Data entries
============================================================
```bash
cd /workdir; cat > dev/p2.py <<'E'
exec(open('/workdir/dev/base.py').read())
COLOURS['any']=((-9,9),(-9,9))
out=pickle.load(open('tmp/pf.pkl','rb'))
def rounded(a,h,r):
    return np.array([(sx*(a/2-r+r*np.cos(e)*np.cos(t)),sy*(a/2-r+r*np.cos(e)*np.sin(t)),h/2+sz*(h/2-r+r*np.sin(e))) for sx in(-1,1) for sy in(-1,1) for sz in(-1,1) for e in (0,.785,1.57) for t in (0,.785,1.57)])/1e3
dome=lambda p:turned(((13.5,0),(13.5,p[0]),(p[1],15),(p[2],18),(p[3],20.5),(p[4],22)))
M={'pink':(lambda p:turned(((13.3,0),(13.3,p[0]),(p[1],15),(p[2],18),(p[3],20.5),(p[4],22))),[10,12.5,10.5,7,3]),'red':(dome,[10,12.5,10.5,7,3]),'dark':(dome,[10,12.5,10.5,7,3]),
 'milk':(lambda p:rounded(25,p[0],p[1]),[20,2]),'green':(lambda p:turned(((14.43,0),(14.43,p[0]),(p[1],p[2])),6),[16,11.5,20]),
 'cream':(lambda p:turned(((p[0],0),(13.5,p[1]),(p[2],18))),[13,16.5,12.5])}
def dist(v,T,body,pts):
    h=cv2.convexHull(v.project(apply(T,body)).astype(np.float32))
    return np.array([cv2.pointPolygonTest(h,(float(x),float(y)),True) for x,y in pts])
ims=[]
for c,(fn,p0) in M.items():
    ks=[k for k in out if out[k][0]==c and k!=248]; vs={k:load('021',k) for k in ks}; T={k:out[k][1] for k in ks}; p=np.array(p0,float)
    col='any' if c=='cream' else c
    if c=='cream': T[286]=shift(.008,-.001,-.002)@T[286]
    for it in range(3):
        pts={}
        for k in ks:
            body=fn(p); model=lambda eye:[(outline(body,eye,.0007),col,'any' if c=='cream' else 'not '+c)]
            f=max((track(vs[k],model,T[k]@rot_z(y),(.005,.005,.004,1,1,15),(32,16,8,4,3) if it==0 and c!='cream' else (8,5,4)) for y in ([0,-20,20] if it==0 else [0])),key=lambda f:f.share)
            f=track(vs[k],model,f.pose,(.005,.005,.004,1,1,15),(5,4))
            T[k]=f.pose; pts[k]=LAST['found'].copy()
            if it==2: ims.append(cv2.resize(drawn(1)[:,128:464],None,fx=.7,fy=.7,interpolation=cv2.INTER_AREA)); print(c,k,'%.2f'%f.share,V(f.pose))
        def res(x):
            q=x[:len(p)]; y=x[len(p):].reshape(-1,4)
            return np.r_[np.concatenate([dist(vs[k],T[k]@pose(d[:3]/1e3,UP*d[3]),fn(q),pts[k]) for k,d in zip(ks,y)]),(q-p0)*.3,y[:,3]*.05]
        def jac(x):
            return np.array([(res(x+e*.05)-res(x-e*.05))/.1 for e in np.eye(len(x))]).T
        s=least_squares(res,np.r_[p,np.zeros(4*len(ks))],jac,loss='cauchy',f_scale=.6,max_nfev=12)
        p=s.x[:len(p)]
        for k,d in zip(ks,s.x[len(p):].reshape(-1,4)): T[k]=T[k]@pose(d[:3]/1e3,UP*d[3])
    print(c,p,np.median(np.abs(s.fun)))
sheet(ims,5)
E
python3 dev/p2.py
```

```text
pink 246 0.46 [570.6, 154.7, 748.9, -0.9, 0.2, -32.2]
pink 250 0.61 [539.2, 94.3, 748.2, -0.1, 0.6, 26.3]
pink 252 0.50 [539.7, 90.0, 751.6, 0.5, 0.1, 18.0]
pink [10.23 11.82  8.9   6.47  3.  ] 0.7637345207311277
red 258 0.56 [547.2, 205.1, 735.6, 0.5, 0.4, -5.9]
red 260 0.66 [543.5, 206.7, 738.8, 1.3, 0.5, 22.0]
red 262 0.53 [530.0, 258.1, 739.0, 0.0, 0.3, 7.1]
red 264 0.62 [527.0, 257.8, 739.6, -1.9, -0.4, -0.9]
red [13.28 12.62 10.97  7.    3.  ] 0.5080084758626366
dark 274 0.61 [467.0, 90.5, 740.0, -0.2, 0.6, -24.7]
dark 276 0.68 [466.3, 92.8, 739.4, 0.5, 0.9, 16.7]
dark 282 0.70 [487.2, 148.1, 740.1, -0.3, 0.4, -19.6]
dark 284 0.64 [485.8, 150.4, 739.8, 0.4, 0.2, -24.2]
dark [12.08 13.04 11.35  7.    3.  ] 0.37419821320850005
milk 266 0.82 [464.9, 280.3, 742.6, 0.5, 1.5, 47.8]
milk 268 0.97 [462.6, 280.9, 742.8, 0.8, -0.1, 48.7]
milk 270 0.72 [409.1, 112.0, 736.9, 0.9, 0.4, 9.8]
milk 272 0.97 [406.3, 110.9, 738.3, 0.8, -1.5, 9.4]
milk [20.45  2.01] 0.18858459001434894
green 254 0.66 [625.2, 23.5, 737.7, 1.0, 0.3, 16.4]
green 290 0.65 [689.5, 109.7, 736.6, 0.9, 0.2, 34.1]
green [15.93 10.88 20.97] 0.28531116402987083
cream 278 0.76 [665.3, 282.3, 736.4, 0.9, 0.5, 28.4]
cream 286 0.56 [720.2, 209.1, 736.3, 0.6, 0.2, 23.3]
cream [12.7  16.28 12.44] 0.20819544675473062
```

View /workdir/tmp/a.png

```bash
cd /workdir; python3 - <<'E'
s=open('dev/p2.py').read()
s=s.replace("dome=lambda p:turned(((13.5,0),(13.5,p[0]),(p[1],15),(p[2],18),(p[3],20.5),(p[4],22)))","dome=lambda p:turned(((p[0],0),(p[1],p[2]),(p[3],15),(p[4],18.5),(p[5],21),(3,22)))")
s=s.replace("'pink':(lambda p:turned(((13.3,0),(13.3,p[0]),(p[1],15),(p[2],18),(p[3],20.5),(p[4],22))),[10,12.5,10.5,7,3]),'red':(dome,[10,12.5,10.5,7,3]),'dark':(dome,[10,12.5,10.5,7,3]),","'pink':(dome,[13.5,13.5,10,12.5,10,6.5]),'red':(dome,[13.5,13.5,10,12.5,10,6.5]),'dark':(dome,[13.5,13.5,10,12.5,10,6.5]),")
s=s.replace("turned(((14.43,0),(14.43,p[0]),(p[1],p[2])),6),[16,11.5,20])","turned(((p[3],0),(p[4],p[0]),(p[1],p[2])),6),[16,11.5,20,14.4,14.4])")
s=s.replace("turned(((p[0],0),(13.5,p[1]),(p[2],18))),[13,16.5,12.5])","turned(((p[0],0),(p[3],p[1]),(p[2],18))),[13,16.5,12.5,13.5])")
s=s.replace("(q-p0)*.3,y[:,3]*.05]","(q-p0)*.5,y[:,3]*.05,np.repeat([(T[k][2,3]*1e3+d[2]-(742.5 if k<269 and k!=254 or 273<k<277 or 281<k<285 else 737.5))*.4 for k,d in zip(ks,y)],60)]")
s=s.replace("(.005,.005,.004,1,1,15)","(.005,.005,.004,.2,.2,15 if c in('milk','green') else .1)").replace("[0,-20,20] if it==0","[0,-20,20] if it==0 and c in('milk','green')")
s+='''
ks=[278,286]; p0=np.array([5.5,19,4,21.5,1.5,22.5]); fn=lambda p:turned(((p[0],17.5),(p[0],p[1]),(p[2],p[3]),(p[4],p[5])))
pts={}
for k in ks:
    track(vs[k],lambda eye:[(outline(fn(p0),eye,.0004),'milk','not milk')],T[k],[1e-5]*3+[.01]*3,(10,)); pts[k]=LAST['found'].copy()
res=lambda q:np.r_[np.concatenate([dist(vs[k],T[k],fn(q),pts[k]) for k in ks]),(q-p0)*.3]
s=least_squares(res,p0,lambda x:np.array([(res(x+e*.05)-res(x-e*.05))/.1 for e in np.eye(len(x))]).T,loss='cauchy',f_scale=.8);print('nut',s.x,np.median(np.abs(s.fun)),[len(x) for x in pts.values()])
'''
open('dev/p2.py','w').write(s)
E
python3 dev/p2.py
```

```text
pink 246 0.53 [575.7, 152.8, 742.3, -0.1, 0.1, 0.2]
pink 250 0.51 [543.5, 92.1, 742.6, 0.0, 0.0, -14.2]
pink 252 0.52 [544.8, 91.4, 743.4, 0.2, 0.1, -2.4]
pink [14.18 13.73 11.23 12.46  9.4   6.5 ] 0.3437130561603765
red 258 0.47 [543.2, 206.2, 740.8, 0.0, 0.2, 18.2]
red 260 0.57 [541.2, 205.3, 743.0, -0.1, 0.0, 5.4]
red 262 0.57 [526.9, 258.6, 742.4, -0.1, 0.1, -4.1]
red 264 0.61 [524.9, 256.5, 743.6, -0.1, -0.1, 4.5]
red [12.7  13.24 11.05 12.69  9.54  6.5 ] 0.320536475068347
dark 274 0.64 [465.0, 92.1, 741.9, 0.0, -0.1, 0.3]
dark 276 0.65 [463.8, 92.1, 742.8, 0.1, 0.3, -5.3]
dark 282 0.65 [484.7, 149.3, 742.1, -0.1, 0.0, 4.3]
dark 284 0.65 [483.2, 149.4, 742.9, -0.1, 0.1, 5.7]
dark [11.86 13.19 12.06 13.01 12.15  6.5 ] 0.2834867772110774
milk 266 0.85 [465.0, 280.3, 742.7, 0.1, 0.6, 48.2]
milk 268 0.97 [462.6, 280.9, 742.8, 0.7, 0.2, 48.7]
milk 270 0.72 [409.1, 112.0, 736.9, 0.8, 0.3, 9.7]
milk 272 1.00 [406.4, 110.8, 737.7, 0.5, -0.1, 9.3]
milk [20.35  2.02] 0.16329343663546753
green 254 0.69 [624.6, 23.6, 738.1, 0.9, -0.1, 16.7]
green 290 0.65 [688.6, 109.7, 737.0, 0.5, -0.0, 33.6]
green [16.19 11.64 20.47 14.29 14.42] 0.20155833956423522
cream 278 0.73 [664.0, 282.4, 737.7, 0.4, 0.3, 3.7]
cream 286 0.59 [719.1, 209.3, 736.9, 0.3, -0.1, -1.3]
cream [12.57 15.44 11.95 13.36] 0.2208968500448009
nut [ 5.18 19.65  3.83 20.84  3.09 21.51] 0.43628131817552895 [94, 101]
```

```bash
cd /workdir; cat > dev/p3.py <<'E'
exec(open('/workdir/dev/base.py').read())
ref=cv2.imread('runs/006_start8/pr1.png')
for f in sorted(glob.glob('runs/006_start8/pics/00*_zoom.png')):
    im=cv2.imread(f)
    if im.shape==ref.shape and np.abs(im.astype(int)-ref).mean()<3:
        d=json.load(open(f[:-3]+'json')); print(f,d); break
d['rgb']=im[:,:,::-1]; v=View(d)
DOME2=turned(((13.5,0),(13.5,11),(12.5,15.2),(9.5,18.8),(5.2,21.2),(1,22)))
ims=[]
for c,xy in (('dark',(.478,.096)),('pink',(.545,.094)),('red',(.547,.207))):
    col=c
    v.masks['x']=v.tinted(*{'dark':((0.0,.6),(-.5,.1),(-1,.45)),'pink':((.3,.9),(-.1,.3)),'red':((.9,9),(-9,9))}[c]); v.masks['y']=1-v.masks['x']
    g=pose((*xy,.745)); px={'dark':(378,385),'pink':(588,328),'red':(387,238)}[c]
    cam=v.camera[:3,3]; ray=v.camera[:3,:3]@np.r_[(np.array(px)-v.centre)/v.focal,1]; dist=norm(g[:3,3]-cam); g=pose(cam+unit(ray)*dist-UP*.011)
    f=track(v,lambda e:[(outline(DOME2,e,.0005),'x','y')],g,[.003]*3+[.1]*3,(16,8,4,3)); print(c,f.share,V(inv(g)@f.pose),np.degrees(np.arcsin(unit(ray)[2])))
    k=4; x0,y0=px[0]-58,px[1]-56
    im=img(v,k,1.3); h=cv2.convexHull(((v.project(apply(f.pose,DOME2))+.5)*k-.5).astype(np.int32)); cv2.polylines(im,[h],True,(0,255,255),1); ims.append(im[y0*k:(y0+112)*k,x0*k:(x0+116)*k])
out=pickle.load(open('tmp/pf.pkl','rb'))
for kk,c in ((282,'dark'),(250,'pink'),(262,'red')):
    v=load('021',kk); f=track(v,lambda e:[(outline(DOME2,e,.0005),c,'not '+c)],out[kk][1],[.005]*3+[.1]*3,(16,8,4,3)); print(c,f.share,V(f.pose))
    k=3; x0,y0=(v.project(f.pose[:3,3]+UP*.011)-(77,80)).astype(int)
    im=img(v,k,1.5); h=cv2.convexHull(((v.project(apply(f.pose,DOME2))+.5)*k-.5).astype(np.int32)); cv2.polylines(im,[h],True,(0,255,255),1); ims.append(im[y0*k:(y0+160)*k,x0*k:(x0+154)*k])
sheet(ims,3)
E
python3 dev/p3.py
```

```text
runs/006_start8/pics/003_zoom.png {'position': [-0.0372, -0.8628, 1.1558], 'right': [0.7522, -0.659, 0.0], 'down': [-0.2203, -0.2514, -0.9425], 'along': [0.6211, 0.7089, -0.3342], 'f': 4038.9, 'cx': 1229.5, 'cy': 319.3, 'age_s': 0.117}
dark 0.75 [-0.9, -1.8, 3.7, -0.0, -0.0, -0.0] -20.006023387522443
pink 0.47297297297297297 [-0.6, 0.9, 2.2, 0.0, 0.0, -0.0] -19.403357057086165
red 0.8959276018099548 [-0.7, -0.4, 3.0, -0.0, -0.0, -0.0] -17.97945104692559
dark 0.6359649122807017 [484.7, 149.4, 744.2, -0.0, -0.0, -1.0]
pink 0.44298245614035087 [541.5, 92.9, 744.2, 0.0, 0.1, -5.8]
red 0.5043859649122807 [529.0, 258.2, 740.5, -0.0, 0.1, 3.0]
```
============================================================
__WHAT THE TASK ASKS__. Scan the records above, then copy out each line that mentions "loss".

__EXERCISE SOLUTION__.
        s=least_squares(res,np.r_[p,np.zeros(4*len(ks))],jac,loss='cauchy',f_scale=.6,max_nfev=12)
s=least_squares(res,p0,lambda x:np.array([(res(x+e*.05)-res(x-e*.05))/.1 for e in np.eye(len(x))]).T,loss='cauchy',f_scale=.8);print('nut',s.x,np.median(np.abs(s.fun)),[len(x) for x in pts.values()])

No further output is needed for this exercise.